また大手通販サイトeBayは今回コンセンサスのスポンサーとなっており、事前に公開されているeBayの広告の文面から同企業も仮想通貨に係る新サービスを提供するのではないかと憶測が飛び交っている。具体的な情報は明らかとなっていないため、カンファレンス開催後に詳細が出る可能性があるだろう。

規制当局

さらに各国の規制機関も複数訪れる予定だ。

  • 欧州委員会
  • 日本金融庁
  • 仏AMF
  • 米SEC
  • BIS
  • 米財務省

業界の発展とICO人気の衰退および資金調達額の低下に伴い、今年のアジェンダと参加企業を見ると昨年と比較してプロジェクトより大手企業の参加が多い印象を受ける。

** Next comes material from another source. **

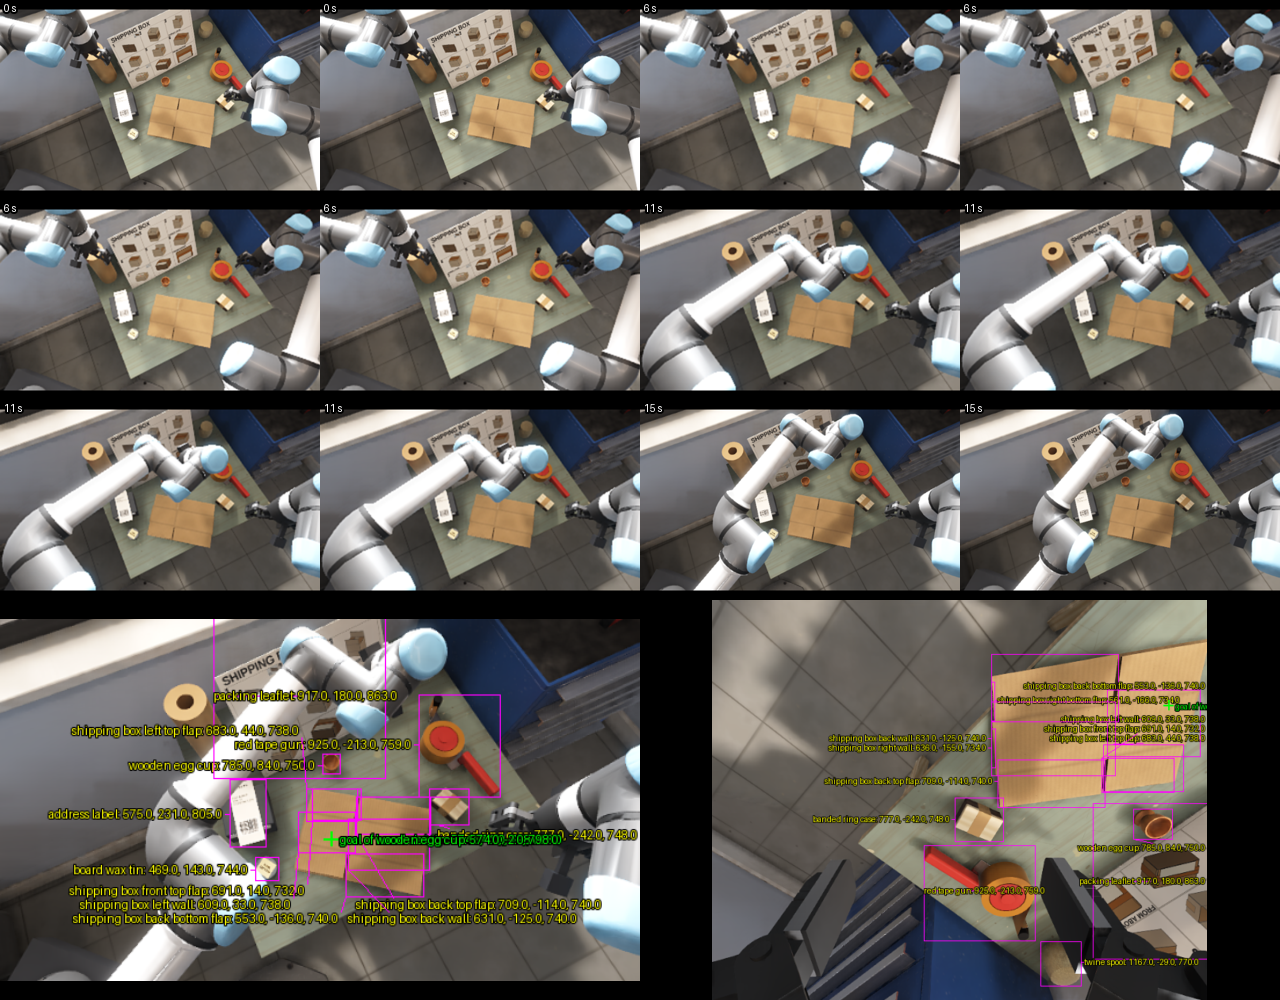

一方で、IBMやDeloitteなどといった有名企業が仮想通貨より基盤となるブロックチェーン技術を事業の一環とする流れが普及している傾向が見受けられており、実用ベースでの話が議題の中心になることが予想される。昨年はある意味で夢を語るICOプロジェクトが多かっただけに、下落相場を経てカンファレンスの傾向にも変化が見られてきていると言えるだろう。

なお、今年は米SECや財務省に加え、フランスの金融市場庁(AMF)や欧州委員会からも代表者が参加する。いずれも仮想通貨やブロックチェーンの規制を担当している規制当局のトップから直接仮想通貨に対する見解や規制方針を聞く貴重なチャンスとなることが考えられる。

特にフランスでは自国の仮想通貨に対する規制の枠組みが正しいとして欧州各国に同様な体制を取ることを仏ル・メール財務大臣が豪語するなど、業界で注目の国だ。規制が大きく進んだ日本の金融庁と合わせて、各国の仮想通貨やブロックチェーンに対する姿勢や意見交換の場となることに期待したい。(国際的な銀行規制などに携わる「金融庁総務企画局企画課信用制度参事官室課長補佐」の高梨 佑太氏も登壇予定。)